Question

If a, b, c are positive numbers such that $a^{\log_3 7} = 27$, $b^{\log_7 11} = 49$, $c^{\log_{11} 25} = \sqrt{11}$, then the sum of digits of $S = a^{(\log_3 7)^2} + b^{(\log_7 11)^2} + c^{(\log_{11} 25)^2}$ is:

Answer 1

19

Answer 2

The problem requires us to evaluate an expression $S$ and then find the sum of its digits. We are given three equations involving exponents and logarithms.

Let's break down the calculation for each term in $S = a^{(\log_3 7)^2} + b^{(\log_7 11)^2} + c^{(\log_{11} 25)^2}$.

First Term: $a^{(\log_3 7)^2}$

Given: $a^{\log_3 7} = 27$. Let $x = \log_3 7$. Then the given equation is $a^x = 27$. The first term can be written as $a^{x^2} = (a^x)^x$. Substitute $a^x = 27$: First Term $= 27^x = 27^{\log_3 7}$. We know that $27 = 3^3$. So, First Term $= (3^3)^{\log_3 7}$ Apply the exponent rule $(p^m)^n = p^{mn}$: First Term $= 3^{3 \log_3 7}$ Apply the logarithm rule $k \log_b M = \log_b (M^k)$: First Term $= 3^{\log_3 (7^3)}$ Apply the logarithm property $b^{\log_b M} = M$: First Term $= 7^3 = 343$.

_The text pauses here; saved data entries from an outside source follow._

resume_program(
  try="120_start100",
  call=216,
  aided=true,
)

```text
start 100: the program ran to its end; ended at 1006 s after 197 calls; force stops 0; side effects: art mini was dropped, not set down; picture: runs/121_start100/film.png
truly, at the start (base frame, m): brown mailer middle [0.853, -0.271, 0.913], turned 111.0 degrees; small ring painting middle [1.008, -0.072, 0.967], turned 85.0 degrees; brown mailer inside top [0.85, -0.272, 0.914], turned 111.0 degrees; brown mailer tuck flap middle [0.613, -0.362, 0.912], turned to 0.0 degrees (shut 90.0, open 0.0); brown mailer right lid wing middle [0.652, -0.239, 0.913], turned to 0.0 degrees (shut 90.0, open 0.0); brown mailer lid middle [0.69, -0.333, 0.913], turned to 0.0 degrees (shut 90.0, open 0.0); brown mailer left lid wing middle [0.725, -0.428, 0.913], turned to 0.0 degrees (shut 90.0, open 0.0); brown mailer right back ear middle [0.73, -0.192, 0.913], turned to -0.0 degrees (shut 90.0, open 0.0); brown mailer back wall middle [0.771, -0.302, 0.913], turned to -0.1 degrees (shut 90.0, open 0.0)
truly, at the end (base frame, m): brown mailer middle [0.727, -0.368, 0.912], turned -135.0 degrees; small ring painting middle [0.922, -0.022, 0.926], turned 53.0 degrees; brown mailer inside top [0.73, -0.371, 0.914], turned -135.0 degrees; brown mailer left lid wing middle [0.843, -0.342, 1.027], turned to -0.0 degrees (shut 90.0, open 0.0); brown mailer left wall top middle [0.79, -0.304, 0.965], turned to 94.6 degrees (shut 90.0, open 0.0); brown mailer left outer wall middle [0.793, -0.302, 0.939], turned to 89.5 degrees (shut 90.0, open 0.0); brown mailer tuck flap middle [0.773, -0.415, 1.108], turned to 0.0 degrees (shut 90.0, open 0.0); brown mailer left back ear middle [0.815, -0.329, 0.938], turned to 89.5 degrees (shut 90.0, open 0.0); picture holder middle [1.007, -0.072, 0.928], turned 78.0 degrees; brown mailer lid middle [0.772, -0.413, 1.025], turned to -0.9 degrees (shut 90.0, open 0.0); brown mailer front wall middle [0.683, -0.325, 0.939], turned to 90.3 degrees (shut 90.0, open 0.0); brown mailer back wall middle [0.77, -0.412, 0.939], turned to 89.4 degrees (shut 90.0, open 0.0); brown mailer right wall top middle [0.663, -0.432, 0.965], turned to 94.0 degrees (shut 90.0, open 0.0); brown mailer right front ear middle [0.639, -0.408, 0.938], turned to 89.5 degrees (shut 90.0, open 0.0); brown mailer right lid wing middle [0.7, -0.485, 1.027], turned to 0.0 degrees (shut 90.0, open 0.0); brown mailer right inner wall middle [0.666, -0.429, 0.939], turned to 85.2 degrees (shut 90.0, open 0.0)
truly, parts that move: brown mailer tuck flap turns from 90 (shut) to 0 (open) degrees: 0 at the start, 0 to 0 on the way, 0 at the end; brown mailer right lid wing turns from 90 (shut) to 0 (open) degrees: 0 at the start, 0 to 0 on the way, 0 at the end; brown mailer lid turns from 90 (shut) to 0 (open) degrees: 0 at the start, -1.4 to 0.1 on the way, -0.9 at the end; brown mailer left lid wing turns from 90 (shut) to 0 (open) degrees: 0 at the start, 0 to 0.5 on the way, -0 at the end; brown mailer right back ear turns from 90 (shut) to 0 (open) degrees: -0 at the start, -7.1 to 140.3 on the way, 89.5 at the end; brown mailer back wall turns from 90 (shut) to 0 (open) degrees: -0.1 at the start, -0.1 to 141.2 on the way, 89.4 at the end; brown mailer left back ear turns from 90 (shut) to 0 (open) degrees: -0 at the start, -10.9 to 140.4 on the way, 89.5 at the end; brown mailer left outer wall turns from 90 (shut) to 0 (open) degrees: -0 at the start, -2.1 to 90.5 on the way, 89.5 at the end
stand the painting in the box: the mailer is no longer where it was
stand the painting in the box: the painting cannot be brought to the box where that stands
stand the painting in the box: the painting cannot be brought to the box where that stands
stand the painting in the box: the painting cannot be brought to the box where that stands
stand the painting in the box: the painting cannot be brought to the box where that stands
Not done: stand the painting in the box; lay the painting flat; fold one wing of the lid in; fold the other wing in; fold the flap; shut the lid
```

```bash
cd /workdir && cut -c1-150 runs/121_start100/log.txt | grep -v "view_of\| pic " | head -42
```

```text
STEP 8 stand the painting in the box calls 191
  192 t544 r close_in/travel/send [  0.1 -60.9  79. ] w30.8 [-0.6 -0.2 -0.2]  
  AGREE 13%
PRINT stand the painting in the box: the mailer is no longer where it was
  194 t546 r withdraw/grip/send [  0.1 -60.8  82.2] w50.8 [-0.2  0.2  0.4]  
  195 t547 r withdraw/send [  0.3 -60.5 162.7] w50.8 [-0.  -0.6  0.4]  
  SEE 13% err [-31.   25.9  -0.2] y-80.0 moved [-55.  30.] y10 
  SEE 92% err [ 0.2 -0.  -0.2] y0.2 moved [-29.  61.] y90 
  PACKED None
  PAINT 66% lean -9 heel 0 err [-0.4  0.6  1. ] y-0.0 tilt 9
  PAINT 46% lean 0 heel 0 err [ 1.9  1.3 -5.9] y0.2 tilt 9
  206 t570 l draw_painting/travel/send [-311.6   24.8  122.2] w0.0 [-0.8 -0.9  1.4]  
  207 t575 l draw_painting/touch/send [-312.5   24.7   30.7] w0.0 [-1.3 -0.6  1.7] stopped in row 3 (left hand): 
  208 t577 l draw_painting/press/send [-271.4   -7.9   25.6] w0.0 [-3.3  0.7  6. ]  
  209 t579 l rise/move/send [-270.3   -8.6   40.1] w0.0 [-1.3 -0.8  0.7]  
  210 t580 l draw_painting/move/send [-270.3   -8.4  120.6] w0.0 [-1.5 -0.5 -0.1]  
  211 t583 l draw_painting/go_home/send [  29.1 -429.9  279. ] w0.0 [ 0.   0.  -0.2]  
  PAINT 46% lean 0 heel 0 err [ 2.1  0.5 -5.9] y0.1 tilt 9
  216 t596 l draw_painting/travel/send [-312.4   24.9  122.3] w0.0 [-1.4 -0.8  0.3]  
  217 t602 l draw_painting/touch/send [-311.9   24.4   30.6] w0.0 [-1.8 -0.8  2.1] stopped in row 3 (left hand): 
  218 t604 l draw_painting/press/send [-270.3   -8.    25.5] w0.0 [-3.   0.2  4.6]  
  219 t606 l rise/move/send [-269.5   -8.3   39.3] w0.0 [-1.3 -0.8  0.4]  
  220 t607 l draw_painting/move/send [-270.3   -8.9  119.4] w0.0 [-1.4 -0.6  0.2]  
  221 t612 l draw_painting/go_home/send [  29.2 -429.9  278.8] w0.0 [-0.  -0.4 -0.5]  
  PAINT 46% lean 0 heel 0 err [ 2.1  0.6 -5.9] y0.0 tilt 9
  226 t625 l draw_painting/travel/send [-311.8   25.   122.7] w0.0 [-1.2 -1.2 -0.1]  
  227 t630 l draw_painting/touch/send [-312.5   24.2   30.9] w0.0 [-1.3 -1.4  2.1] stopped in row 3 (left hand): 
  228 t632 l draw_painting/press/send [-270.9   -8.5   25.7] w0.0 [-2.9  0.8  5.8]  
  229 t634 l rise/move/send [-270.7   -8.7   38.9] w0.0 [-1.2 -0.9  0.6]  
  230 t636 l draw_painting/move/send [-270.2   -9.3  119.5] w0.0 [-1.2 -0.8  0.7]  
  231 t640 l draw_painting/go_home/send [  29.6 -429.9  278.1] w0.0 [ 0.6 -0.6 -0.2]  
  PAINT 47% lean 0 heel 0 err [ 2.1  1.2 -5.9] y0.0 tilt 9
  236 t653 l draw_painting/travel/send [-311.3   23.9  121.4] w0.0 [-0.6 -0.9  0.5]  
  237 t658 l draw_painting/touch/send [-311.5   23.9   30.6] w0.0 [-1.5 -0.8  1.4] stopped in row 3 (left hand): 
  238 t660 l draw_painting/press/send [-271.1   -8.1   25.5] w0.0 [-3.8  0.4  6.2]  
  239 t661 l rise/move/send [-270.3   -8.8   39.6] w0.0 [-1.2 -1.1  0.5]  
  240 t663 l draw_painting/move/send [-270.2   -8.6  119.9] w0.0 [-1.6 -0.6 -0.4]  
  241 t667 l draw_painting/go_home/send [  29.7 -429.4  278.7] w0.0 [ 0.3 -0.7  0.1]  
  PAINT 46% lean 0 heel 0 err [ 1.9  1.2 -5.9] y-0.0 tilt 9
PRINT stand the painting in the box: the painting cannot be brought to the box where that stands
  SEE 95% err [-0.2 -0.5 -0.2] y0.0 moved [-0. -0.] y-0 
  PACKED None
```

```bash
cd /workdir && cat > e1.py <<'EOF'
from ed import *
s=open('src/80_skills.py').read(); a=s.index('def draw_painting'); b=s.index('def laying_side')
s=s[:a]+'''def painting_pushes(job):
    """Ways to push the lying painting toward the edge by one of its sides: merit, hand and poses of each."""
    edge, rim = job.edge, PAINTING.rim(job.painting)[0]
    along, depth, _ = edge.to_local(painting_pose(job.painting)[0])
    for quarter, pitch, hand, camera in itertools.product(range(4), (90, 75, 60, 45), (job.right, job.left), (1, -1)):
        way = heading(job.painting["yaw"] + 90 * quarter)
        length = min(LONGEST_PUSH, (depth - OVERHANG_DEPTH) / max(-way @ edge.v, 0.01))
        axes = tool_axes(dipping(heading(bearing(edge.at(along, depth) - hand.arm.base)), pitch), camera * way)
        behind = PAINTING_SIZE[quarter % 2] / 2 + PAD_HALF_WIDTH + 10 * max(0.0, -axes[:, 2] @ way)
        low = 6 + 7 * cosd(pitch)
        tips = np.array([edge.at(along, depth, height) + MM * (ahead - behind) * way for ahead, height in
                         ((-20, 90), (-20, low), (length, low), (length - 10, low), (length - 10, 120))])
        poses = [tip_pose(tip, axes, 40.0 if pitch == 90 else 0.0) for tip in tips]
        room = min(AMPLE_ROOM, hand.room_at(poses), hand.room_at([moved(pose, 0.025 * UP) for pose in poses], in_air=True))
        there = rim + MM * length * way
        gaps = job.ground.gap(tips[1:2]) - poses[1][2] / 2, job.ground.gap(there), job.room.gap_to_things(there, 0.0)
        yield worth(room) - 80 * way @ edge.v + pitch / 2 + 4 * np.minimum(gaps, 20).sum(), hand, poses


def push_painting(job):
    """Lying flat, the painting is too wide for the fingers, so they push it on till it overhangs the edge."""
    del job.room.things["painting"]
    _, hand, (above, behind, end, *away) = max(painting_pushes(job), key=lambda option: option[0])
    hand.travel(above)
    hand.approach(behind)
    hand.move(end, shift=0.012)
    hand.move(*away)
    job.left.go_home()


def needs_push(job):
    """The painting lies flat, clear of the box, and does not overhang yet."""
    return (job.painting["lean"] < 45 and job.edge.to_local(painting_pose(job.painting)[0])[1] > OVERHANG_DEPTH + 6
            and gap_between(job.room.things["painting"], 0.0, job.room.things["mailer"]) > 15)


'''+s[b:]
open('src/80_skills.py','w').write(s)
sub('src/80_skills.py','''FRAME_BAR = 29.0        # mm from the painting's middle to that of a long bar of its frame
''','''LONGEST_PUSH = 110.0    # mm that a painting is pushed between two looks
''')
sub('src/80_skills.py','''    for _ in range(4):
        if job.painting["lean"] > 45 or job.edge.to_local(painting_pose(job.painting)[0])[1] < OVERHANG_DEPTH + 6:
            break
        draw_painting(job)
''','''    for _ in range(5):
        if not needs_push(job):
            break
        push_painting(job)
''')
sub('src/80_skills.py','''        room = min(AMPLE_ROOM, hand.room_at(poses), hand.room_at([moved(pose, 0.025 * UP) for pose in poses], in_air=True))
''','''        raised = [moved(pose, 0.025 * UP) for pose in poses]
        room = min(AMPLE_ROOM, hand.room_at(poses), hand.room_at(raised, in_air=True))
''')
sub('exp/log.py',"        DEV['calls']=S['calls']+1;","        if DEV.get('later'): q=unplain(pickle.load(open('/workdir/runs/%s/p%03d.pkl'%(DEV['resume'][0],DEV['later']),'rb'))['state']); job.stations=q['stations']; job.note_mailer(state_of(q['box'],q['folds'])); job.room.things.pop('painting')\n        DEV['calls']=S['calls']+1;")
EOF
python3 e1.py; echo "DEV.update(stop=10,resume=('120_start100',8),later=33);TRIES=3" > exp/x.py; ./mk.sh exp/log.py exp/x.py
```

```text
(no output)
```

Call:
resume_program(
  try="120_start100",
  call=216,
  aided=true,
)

Second Term: $b^{(\log_7 11)^2}$

Given: $b^{\log_7 11} = 49$. Let $y = \log_7 11$. Then the given equation is $b^y = 49$. The second term can be written as $b^{y^2} = (b^y)^y$. Substitute $b^y = 49$: Second Term $= 49^y = 49^{\log_7 11}$. We know that $49 = 7^2$. So, Second Term $= (7^2)^{\log_7 11}$ Apply the exponent rule $(p^m)^n = p^{mn}$: Second Term $= 7^{2 \log_7 11}$ Apply the logarithm rule $k \log_b M = \log_b (M^k)$: Second Term $= 7^{\log_7 (11^2)}$ Apply the logarithm property $b^{\log_b M} = M$: Second Term $= 11^2 = 121$.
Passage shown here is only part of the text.